If you can make it in New Zealand, you can make it anywhere?
That axiom might not work for show business, but executives at Orion Health say it works just fine for healthcare. The seven-year-old Auckland-based company, with a North American headquarters in Santa Monica, Calif., has handled most of the health information exchange architecture in its home country and has a foothold in Australia, Europe and Canada as well. Now it’s rolling out new products in hopes of grabbing a bigger share of the U.S. market.
“It’s what we do – it’s what we’ve always done,” said James Date, the company’s sales director, during the HIMSS09 conference last month in Chicago. “These types of solutions are nothing new to Orion.”
Building on the company’s Rhapsody Integration Engine and Concerto Physician Portal, Orion Health has launched Concerto Clinical Documentation and Concerto Whiteboard, the latter a real-time patient tracking system designed to provide physicians with a quick and easy view of patient information. The two new products are designed to improve the collection of flow of patient information in a portal shared by healthcare providers across a wide geographical area – like a RHIO or HIE.
Date says healthcare providers “want one throat to choke” – or one entity to take the responsibility of making sure the portal works, rather than a collection of vendors or layers of accountability. And with a string of successes in New Zealand and Canada, he said, Orion has the pedigree.
“Vendors should be terrified enough of a bad reference to deliver,” he said.
Date says UCLA Medical Center will soon be launching Concerto Clinical Documentation, a project designed to reduce the California healthcare system’s seven portals to one. The company has also been instrumental in connecting hospitals in Washington state, Tennessee and Maine.
Paul Viskovich, president of Orion Health North America and EMEA, says healthcare providers need to focus on interoperability in order to create a complete electronic health record.

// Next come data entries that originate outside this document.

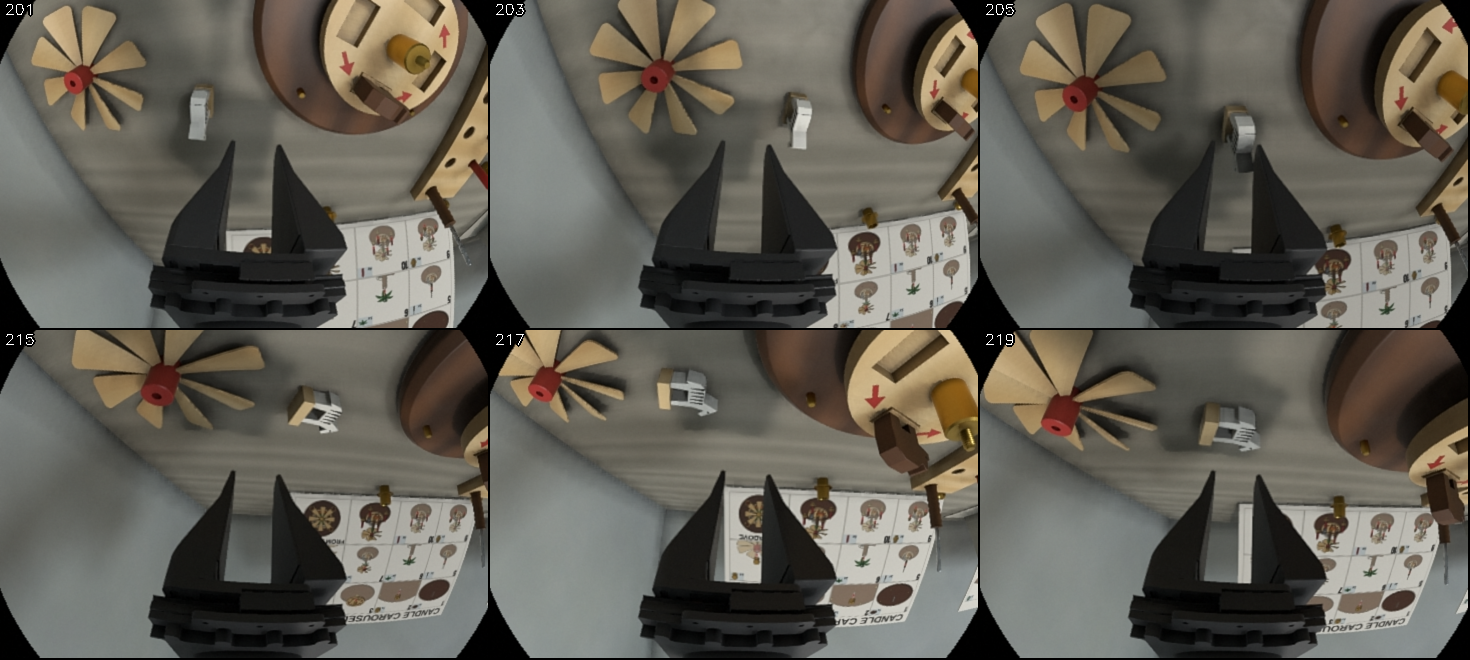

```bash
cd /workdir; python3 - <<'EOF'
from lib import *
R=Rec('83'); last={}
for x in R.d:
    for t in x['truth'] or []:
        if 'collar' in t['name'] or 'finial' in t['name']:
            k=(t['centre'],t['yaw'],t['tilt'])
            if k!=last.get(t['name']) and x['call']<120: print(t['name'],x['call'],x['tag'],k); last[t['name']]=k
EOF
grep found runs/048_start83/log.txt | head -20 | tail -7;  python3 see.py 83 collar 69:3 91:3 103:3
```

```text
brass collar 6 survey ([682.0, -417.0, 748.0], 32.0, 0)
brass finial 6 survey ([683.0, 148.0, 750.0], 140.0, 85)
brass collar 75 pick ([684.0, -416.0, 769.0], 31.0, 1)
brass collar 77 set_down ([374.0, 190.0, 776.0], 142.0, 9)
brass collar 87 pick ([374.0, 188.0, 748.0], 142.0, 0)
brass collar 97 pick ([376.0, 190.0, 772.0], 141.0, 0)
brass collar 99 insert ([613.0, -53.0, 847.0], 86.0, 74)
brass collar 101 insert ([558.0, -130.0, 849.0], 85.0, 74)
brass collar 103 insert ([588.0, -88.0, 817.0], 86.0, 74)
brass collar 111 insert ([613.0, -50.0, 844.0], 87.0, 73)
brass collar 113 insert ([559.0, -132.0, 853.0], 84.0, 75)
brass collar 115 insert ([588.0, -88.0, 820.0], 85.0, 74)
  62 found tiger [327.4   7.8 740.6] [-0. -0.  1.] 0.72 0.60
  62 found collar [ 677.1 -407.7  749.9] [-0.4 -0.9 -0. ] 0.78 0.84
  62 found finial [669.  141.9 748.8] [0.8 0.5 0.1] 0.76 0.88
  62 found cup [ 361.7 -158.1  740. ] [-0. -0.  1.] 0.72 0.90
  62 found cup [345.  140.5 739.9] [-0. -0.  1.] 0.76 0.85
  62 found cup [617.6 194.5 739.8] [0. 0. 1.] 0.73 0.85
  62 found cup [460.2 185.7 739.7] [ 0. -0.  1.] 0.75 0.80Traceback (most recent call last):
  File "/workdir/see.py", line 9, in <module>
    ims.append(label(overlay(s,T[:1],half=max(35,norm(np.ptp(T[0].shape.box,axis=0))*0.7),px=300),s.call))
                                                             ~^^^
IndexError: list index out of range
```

“These monolithic hospital systems can’t share data with one another and as a result, health information is held hostage within that system, which is often specific to a single department within the hospital,” he said in a recent press release. “Inefficiencies run from needing to enter data multiple times, backlogs of data entry increasing the length of time to obtain test results and security and privacy issues. The issue of interoperability must be addressed before a complete health record can be created.”
“Canada’s provinces, like Alberta, have been able to make fantastic headway toward a pan-Canadian EHR by focusing on interoperability. Orion Health technology is integrating data across many of these provinces and providing healthcare professionals with the ability to access comprehensive patient data for improved diagnosis in a secure way.”